Results from a new study on seniors’ use of social networking sites suggest that older adults who use Facebook may experience an improvement in cognitive abilities.

Janelle Wohltmann, a graduate student at the University of Arizona set out to see whether teaching older adults how to use the social networking site Facebook could help improve their cognitive performance and make them feel more socially connected. 

Wohltmann, along with UA’s head of psychology, Betty Glisky, gathered 42 participants for the study, ranging in age from 68 to 91. The seniors completed a series of exams measuring social variables, such as their levels loneliness and social support, as well as their cognitive abilities. 

The participants were then divided in to three groups. The first group was trained on how to use Facebook, and asked to become “friends” with fellow members of the group and post messages at least once per day. The next was trained to use Penzu.com, an online diary site in which entries are kept private, with no social sharing component. This group was also instructed to post daily, using only short messages to mimic the length of messages typically posted on Facebook. The last group was told they were on a "wait-list" for Facebook training, which they did not actually complete. 

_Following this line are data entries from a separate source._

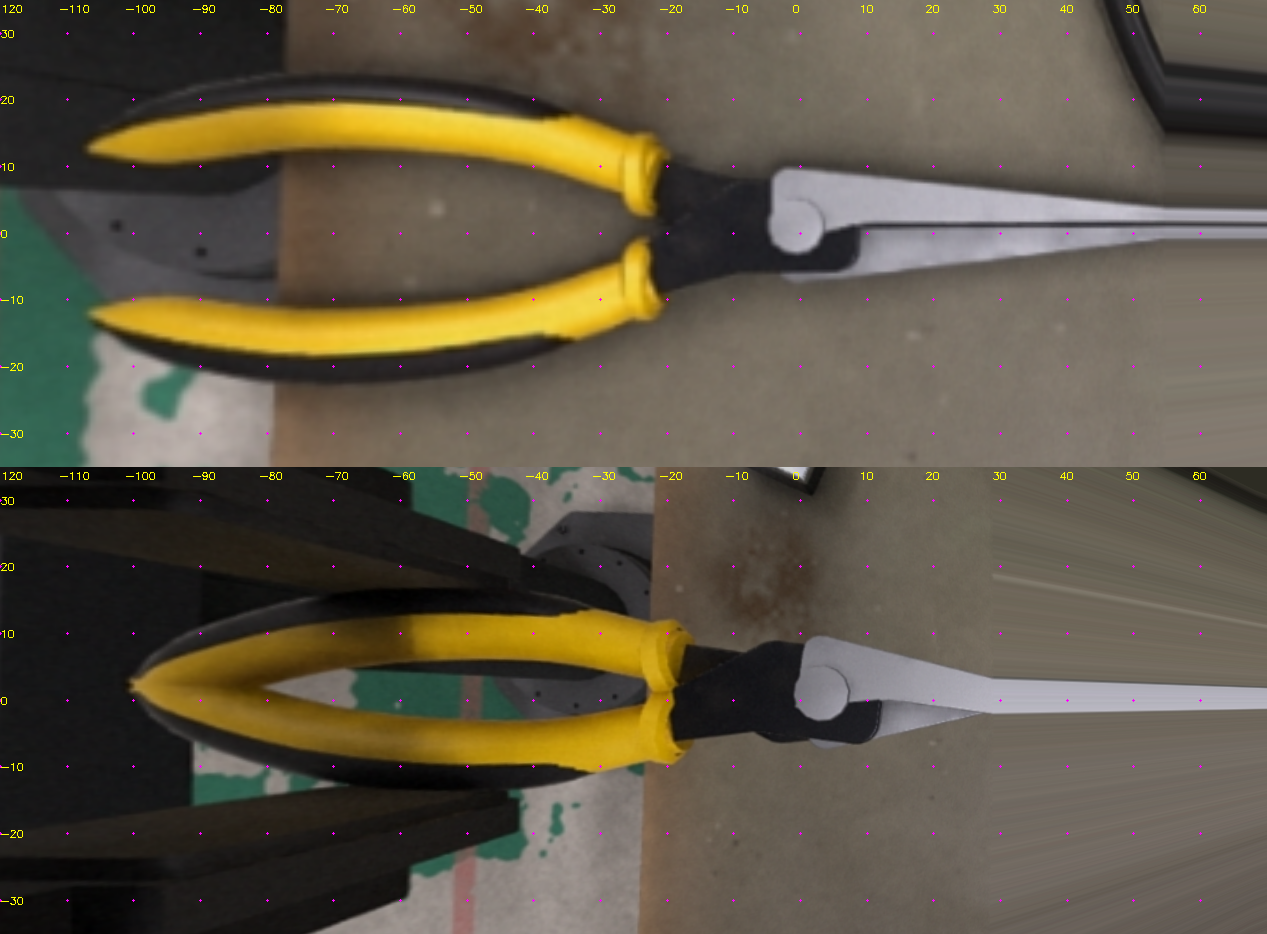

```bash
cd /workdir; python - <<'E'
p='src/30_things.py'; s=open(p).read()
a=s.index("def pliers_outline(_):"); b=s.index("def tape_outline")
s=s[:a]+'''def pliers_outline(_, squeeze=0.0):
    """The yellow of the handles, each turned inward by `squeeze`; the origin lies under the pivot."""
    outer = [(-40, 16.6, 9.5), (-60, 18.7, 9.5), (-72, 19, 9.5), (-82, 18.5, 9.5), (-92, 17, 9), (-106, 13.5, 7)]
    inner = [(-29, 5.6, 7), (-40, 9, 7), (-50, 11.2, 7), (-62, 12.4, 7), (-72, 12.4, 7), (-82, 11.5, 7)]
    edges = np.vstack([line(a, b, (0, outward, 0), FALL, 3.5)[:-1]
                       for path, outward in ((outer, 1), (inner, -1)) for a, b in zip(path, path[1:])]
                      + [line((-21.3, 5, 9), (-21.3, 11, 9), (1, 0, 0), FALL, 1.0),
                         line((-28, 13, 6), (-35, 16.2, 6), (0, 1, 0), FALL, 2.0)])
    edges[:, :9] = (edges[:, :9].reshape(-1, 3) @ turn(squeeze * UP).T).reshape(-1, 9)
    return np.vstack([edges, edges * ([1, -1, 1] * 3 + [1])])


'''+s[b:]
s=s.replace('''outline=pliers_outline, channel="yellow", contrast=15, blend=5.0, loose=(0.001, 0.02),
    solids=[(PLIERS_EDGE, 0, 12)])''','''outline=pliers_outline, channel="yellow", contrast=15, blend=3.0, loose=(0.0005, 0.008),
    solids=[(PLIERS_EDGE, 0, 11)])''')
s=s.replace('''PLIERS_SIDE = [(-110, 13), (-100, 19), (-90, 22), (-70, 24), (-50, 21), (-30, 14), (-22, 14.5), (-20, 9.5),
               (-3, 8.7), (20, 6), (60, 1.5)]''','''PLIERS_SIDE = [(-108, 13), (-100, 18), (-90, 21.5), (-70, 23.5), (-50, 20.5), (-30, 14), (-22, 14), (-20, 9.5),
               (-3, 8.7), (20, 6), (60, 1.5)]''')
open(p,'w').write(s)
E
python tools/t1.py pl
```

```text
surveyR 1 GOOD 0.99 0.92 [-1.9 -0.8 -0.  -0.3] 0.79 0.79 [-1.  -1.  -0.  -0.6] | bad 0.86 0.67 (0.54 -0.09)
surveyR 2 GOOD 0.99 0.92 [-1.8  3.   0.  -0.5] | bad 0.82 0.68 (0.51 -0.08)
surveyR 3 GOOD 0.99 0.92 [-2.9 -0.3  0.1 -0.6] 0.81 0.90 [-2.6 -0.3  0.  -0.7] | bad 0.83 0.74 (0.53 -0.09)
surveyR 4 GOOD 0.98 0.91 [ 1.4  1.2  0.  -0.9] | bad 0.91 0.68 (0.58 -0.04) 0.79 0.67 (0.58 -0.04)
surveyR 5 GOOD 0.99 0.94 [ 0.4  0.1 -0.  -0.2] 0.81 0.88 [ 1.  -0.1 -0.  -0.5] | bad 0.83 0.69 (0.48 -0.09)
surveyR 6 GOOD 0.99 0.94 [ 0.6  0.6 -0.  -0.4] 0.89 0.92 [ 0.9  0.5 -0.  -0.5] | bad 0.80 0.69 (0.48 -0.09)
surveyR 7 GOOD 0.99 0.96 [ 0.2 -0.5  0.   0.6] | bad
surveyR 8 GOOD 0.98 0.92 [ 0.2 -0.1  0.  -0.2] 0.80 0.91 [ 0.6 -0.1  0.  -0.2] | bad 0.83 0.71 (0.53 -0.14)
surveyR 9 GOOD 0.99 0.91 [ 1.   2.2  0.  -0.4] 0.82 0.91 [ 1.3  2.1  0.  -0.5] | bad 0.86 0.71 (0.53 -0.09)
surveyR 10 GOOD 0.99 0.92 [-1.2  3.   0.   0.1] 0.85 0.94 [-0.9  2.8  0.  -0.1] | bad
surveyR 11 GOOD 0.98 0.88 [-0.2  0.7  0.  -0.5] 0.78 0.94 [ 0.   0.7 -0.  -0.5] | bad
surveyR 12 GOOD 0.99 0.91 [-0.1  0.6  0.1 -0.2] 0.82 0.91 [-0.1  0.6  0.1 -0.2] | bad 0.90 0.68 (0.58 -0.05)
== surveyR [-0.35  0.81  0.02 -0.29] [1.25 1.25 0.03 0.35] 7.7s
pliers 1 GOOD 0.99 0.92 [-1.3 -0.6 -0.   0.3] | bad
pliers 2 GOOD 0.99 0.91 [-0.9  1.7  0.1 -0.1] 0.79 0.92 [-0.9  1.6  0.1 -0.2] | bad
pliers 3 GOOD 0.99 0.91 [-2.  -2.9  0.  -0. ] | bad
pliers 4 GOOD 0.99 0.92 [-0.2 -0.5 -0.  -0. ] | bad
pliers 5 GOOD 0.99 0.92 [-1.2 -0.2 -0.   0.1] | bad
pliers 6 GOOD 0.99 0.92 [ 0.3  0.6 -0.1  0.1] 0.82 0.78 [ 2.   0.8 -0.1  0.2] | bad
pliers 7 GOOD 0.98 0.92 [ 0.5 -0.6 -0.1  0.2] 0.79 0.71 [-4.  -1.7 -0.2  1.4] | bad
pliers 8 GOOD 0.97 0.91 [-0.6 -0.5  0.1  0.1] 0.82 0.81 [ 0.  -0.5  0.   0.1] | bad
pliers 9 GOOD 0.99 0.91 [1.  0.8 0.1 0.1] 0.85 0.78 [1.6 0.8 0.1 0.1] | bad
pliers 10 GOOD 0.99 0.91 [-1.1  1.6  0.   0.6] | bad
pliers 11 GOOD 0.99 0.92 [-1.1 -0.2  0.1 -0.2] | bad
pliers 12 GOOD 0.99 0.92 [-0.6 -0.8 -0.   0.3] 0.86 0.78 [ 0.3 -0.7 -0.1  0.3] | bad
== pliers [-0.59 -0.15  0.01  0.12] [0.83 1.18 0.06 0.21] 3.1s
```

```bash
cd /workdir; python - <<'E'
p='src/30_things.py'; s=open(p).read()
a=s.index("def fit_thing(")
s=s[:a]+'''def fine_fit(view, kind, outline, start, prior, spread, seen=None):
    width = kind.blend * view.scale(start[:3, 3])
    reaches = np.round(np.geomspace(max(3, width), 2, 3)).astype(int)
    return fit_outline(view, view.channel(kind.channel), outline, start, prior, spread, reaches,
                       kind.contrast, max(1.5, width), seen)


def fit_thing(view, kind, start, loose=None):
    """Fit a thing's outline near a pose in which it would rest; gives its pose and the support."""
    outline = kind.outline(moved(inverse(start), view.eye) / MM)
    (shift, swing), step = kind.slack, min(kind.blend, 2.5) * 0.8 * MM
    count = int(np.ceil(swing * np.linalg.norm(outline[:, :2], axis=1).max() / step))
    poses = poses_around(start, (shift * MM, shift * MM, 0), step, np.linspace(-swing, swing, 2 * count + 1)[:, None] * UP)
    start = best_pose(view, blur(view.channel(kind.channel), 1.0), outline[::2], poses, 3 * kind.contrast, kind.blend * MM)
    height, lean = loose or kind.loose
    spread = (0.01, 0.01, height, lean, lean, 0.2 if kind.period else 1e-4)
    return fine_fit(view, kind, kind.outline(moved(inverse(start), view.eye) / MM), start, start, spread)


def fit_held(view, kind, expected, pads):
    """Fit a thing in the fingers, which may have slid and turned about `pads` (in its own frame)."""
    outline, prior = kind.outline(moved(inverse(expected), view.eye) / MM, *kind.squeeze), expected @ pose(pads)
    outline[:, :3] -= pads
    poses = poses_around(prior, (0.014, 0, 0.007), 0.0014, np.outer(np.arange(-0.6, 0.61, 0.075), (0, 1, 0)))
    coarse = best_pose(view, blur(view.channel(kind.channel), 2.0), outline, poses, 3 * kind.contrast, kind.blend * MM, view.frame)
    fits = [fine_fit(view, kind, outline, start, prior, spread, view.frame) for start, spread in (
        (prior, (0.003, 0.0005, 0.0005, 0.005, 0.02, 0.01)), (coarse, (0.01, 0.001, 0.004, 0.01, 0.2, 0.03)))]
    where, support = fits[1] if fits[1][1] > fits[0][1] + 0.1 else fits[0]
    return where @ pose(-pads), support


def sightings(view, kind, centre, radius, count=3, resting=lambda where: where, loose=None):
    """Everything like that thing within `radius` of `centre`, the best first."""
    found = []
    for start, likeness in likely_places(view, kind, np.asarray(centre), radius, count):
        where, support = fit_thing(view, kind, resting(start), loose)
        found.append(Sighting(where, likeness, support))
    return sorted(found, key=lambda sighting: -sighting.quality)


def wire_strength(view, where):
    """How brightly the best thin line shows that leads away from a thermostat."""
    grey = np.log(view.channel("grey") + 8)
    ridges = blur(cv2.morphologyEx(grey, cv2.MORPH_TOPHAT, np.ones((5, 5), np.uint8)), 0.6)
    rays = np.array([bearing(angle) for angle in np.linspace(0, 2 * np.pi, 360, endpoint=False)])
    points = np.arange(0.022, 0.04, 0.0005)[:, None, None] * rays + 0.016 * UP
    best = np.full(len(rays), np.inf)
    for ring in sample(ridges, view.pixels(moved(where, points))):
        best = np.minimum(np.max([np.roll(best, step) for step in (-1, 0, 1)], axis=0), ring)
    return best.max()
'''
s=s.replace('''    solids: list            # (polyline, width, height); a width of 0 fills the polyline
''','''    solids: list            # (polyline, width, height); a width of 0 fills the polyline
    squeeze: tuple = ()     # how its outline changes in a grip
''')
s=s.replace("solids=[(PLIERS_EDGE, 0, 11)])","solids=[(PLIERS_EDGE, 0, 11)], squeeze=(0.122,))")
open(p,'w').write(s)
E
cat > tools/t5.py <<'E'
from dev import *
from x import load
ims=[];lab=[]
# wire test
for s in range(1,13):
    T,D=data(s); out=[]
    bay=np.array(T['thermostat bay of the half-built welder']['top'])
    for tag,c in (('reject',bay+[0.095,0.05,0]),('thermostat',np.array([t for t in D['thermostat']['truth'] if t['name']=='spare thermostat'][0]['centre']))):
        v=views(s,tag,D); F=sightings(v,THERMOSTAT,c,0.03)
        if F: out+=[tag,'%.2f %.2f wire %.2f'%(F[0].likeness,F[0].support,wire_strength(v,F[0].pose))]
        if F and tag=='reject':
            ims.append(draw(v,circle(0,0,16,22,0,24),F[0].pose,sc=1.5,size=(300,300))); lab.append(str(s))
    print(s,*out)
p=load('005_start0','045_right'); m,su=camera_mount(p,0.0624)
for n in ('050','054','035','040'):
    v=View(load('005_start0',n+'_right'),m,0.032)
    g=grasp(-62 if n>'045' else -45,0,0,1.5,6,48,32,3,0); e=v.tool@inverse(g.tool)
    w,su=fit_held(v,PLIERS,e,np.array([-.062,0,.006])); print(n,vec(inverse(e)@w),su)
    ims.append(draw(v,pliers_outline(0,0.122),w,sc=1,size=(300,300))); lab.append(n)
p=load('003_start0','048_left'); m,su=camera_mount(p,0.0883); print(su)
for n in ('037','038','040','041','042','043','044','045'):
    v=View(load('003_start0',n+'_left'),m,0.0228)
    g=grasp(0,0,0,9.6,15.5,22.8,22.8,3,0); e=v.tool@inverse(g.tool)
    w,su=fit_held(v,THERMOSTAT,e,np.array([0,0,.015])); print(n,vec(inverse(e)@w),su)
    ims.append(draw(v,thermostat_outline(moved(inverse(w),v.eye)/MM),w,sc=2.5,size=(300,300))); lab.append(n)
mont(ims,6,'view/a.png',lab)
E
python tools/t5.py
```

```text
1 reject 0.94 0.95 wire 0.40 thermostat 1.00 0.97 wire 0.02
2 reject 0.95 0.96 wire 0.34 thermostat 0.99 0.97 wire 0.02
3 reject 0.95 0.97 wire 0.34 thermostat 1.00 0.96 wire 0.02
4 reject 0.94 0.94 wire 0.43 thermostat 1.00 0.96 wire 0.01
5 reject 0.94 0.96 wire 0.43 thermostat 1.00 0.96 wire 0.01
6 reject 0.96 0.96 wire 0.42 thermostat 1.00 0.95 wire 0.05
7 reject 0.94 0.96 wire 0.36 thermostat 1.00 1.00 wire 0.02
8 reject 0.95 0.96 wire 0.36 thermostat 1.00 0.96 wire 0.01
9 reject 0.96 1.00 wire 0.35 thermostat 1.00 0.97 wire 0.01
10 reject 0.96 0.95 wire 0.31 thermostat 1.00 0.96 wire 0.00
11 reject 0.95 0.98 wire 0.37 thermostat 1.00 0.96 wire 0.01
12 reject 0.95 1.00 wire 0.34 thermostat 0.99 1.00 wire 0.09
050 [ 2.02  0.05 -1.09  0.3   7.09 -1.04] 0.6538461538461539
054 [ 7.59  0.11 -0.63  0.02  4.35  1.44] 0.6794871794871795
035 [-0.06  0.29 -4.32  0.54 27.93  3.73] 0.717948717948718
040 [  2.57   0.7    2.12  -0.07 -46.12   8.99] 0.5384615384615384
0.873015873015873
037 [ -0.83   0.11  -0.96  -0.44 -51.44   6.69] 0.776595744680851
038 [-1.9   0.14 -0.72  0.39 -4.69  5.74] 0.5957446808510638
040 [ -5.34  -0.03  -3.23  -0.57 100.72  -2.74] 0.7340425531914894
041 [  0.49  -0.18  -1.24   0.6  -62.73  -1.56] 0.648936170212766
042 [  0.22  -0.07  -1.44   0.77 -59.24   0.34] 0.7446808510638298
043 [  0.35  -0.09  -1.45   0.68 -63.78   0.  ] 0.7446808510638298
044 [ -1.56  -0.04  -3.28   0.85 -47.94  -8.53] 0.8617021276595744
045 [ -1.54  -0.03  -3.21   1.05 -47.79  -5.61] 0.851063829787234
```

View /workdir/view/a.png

Eight weeks later, all three groups were reevaluated using tests similar to those they took at the beginning of the study. The group that learned to use Facebook scored 25 percent higher than they did prior to training. The other two groups saw no significant change in performance. 

While the results indicate that using Facebook enhanced the seniors’ cognitive abilities, more research is need to discover whether the improvement was due to the social nature of the site, the mental activity of learning something completely new, or a combination of those two factors. 

"The idea evolved from two bodies of research," Wohltmann said. "One, there is evidence to suggest that staying more cognitively engaged – learning new skills, not just becoming a couch potato when you retire but staying active – leads to better cognitive performing. It's kind of this 'use it or lose it' hypothesis." 

"There's also a large body of literature showing that people who are more socially engaged, are less lonely, have more social support and are more socially integrated are also doing better cognitively in older age," she said. 

Wohltmann added that although teaching seniors how to use social media sites would be beneficial to them socially and cognitively, it is important that they understand how to use the technology properly, so they can keep their private information secure.